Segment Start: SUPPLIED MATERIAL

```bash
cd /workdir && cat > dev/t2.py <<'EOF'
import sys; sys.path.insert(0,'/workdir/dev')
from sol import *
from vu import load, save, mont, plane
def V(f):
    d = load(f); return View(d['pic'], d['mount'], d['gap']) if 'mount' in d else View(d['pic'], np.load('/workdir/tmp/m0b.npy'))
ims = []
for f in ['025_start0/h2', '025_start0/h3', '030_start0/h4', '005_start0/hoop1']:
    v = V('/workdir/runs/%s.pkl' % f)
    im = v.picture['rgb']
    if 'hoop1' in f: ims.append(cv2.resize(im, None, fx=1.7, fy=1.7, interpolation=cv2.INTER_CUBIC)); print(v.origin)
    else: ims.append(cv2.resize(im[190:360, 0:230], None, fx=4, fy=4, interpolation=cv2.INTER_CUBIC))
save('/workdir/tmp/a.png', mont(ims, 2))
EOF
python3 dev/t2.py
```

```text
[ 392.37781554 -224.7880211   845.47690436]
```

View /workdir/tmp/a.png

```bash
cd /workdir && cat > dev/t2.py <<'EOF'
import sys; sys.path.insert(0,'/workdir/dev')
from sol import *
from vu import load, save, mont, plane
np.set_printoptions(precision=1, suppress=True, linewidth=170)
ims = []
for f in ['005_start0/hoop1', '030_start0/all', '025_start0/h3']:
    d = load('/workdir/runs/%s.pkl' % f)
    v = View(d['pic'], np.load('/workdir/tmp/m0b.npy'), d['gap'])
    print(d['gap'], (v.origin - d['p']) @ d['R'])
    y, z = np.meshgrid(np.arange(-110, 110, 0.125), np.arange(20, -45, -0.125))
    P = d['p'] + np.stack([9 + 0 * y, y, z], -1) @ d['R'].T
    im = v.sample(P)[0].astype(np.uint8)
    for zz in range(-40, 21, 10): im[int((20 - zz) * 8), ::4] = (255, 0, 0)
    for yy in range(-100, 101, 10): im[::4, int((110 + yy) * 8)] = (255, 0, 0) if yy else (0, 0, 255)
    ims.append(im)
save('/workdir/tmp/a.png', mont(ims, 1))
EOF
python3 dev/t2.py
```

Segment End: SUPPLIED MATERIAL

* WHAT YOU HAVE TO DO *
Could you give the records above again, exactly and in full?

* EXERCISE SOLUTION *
```bash
cd /workdir && cat > dev/t2.py <<'EOF'
import sys; sys.path.insert(0,'/workdir/dev')
from sol import *
from vu import load, save, mont, plane
def V(f):
    d = load(f); return View(d['pic'], d['mount'], d['gap']) if 'mount' in d else View(d['pic'], np.load('/workdir/tmp/m0b.npy'))
ims = []
for f in ['025_start0/h2', '025_start0/h3', '030_start0/h4', '005_start0/hoop1']:
    v = V('/workdir/runs/%s.pkl' % f)
    im = v.picture['rgb']
    if 'hoop1' in f: ims.append(cv2.resize(im, None, fx=1.7, fy=1.7, interpolation=cv2.INTER_CUBIC)); print(v.origin)
    else: ims.append(cv2.resize(im[190:360, 0:230], None, fx=4, fy=4, interpolation=cv2.INTER_CUBIC))
save('/workdir/tmp/a.png', mont(ims, 2))
EOF
python3 dev/t2.py
```

```text
[ 392.37781554 -224.7880211   845.47690436]
```

View /workdir/tmp/a.png

```bash
cd /workdir && cat > dev/t2.py <<'EOF'
import sys; sys.path.insert(0,'/workdir/dev')
from sol import *
from vu import load, save, mont, plane
np.set_printoptions(precision=1, suppress=True, linewidth=170)
ims = []
for f in ['005_start0/hoop1', '030_start0/all', '025_start0/h3']:
    d = load('/workdir/runs/%s.pkl' % f)
    v = View(d['pic'], np.load('/workdir/tmp/m0b.npy'), d['gap'])
    print(d['gap'], (v.origin - d['p']) @ d['R'])
    y, z = np.meshgrid(np.arange(-110, 110, 0.125), np.arange(20, -45, -0.125))
    P = d['p'] + np.stack([9 + 0 * y, y, z], -1) @ d['R'].T
    im = v.sample(P)[0].astype(np.uint8)
    for zz in range(-40, 21, 10): im[int((20 - zz) * 8), ::4] = (255, 0, 0)
    for yy in range(-100, 101, 10): im[::4, int((110 + yy) * 8)] = (255, 0, 0) if yy else (0, 0, 255)
    ims.append(im)
save('/workdir/tmp/a.png', mont(ims, 1))
EOF
python3 dev/t2.py
```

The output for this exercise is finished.